Multiphase, decoupled faulting in the southern German Molasse Basin – evidence from 3D seismic data

Vladimir Shipilin1,2, David Colin Tanner1, Hartwig von Hartmann1, and Inga Moeck1,2 Vladimir Shipilin et al.
  • 1Leibniz Institute for Applied Geophysics, Stilleweg 2, D-30655 Hannover
  • 2Georg August University Göttingen, Goldschmidtstr. 3, D-37077 Göttingen

Abstract. We use three-dimensional seismic reflection data from the southern German Molasse Basin to investigate the struc-tural style and evolution of a geometrically decoupled fault network in close proximity to the Alpine deformation front.

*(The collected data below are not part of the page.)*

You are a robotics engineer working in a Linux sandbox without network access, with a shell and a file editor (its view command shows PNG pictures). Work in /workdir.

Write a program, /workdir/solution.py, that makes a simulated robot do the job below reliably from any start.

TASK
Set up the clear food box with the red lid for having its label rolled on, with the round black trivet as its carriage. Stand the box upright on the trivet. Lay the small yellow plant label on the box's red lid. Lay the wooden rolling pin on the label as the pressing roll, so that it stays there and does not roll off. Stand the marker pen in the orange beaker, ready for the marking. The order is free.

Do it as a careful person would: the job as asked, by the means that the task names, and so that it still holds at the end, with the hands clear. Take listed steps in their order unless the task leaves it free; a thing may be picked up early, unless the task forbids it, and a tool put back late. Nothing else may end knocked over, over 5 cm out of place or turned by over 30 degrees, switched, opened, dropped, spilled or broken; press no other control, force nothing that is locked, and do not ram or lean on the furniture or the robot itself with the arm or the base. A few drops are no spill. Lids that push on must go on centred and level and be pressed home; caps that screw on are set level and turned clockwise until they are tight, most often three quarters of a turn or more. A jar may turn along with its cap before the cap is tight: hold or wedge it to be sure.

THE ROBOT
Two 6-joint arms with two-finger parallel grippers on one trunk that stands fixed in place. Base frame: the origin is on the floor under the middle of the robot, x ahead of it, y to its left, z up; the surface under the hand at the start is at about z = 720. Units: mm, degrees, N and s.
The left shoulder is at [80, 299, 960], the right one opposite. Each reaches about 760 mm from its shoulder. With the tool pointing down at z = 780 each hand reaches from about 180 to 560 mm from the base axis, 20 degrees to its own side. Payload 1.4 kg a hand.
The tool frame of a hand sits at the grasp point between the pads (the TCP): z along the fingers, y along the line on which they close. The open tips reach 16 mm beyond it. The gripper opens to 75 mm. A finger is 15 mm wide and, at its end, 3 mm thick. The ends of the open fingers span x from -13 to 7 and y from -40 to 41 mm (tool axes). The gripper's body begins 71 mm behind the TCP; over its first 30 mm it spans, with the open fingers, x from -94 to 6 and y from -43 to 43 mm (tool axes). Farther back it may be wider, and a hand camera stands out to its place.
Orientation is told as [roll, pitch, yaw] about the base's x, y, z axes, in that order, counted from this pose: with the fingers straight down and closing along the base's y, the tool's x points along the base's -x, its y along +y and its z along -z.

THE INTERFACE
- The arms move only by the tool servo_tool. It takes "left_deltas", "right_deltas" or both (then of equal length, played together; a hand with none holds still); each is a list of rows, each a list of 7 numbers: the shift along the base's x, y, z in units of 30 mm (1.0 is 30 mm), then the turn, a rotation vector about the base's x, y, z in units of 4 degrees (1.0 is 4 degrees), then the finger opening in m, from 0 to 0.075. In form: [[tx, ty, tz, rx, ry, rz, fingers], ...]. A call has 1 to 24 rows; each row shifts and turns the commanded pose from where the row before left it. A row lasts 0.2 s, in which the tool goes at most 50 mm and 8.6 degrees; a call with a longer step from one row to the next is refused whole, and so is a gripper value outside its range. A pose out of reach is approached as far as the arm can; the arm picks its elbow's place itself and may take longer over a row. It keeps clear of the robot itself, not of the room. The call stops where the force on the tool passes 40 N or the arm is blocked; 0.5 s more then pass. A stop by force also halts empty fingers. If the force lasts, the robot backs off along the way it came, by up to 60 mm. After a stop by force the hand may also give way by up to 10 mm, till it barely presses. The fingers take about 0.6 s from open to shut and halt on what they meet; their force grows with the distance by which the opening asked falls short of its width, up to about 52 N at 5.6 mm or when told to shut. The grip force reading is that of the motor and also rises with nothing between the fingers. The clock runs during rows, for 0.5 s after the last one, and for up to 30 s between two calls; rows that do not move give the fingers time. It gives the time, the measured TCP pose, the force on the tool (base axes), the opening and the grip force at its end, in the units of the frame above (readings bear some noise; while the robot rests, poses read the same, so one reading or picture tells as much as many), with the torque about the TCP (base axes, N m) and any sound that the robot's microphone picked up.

We recognise two fault arrays that are vertically separated by a clay-rich detachment horizon. A large-scale thrust partially over-prints the upper fault array. Analysis of seismic stratigraphy, syn-kinematic strata, throw distribution, and spatial relationships between faults suggest a multiphase fault evolution: (1) initiation of the lower fault array in the Upper Jurassic carbonate platform during the Rupelian, (2) development of the upper fault array in the Cenozoic sediments during the Chattian, and (3) reverse reactivation of the upper faults and thrusting during the mid-Miocene. These phases document the evolution of the stress field during the migration of the forebulge (phase 1), foredeep (phase 2) and the toe of the orogenic front (phase 3) across the investigated area. We postulate that phase 2 was controlled by the vertical stress gradients, whereby a lower horizontal stress component within the Cenozoic sediments defined the independent development of the upper faults above the lower faults. Mechanical behaviour of the clay-rich horizon precluded the subsequent linkage of the fault arrays. A large-scale thrust must have been facilitated by the reverse reactivation of the upper normal faults, as its maximum displacement and extent correlate with the occurrence of these faults. We conclude that the evolving tectonic stresses were the primary mechanism of fault activation, whereas the mechanical stratigraphy and pre-existing structures locally governed the structural style.

Vladimir Shipilin et al.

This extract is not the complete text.